By Reidar Visser (http://historiae.org)
11 February 2006

After last month’s distribution of 230 parliamentary seats won by candidates in Iraq’s provinces, the United Iraqi Alliance (UIA) had 109 confirmed deputies, with supporters of Muqtada al-Sadr forming the largest bloc. The Alliance also received 19 “national” seats, but the allocation of these seats to individual deputies within the alliance was only announced yesterday, on 10 February.

 

Figure 1: The United Iraqi Alliance internal structure based on the 109 deputies elected in the provinces and confirmed as of 20 January 2006.(Data for deputy affiliations are for the pre-election situation; at least one possible case of a UIA member switching allegiance has since been reported – an independent who according to some reports recently joined the Sadrists.)

 

Interesting statistics emerge from the distribution of these “national” seats.
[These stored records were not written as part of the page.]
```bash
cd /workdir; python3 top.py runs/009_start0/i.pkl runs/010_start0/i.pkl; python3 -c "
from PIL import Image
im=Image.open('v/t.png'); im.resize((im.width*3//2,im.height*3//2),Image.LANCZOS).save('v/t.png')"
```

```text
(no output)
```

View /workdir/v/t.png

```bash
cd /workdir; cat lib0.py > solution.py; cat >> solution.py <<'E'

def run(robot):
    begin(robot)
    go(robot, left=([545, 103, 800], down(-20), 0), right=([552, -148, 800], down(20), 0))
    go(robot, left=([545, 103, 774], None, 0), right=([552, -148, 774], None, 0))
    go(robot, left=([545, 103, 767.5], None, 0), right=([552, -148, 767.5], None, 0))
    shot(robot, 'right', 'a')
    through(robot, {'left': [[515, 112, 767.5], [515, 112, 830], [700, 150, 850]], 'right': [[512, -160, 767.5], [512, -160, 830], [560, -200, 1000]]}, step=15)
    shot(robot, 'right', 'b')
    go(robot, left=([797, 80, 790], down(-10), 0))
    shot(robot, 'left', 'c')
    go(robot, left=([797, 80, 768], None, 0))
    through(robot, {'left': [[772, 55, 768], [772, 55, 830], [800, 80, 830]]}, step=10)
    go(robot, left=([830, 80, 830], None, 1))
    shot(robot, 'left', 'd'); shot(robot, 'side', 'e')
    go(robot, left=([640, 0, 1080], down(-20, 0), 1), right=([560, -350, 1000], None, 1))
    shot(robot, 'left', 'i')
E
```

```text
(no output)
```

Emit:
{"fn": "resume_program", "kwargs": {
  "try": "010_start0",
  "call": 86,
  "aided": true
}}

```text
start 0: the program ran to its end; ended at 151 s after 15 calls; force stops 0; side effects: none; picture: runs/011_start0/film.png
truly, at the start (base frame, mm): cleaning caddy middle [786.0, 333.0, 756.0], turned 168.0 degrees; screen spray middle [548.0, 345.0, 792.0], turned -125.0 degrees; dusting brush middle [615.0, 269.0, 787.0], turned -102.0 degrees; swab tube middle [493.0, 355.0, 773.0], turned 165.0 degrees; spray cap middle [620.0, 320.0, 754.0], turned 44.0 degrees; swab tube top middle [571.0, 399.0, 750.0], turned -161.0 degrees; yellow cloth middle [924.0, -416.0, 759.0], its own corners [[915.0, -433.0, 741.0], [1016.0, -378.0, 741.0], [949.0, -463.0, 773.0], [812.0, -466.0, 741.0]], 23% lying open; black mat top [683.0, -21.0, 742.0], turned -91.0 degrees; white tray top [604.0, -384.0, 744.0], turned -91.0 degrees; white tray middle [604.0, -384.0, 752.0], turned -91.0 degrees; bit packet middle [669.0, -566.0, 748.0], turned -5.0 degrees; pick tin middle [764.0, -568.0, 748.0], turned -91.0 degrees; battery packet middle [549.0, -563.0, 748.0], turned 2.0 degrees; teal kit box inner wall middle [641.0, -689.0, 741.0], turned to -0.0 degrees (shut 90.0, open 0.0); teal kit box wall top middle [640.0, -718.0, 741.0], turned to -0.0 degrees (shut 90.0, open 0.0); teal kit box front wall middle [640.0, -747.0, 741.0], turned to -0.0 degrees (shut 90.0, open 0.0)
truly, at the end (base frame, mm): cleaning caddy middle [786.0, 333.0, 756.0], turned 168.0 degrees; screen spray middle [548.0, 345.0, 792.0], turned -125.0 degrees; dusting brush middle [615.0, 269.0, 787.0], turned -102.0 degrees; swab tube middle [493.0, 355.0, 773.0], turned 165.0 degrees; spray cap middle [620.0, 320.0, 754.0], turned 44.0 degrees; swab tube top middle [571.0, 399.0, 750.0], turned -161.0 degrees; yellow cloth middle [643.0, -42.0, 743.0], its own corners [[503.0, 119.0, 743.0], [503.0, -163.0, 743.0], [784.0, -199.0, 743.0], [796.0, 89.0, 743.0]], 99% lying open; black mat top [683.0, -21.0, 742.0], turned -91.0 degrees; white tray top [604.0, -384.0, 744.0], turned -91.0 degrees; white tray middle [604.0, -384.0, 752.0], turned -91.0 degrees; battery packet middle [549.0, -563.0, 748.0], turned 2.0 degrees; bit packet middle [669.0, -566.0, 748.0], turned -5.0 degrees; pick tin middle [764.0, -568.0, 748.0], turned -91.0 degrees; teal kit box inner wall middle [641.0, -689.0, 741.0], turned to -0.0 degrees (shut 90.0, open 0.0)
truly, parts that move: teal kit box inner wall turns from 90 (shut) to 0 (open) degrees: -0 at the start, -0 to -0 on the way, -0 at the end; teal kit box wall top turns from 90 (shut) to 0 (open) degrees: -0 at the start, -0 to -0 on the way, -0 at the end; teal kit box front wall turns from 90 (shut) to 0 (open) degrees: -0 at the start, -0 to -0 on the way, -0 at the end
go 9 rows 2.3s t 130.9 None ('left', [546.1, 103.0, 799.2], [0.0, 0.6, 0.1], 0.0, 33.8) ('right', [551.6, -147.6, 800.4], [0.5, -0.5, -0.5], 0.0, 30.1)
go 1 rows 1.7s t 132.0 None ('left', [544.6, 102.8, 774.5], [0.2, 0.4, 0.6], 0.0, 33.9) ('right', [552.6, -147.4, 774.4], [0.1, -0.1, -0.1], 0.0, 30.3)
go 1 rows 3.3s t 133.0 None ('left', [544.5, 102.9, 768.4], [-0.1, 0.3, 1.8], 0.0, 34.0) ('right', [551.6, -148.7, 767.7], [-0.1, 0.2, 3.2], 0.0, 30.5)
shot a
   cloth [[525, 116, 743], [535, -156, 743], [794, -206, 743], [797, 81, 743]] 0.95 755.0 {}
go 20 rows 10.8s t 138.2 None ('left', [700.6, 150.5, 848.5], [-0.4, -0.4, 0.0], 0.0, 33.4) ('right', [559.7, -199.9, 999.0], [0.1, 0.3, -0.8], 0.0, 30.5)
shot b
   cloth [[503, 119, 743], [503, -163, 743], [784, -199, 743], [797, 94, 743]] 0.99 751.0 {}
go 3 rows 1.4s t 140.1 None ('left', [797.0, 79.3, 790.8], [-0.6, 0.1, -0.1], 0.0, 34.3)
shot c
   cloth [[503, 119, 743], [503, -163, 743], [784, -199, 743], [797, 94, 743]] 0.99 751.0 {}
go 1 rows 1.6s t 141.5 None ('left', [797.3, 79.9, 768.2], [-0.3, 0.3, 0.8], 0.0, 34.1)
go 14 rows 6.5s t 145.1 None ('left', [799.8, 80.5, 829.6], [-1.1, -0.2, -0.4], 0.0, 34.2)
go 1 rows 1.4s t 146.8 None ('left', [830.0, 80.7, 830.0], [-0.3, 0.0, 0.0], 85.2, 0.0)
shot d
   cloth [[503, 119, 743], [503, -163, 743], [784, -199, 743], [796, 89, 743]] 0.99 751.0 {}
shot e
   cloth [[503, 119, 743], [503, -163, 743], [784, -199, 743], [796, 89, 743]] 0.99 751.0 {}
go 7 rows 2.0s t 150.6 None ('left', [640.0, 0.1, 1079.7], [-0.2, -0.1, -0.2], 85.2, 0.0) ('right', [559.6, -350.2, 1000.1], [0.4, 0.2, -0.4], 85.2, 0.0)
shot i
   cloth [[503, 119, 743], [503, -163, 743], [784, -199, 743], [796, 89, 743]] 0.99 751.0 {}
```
The Supreme Council for the Islamic Revolution in Iraq (SCIRI) and their close allies in the Badr Organisation took no less than nine or almost 50% of the UIA’s 19 seats. The Sadrists gained three seats; Fadila, two; Daawa (Tanzim al-Iraq), one; independents, four. The main faction of the Daawa received no “national” seats. In this manner, SCIRI managed to improve its overall share of UIA seats from 19% to 23%.

 

Figure 2: United Iraqi Alliance seats decided by the coalition leadership between 20 and 22 January 2006 but not made public pending the certification of final elections results.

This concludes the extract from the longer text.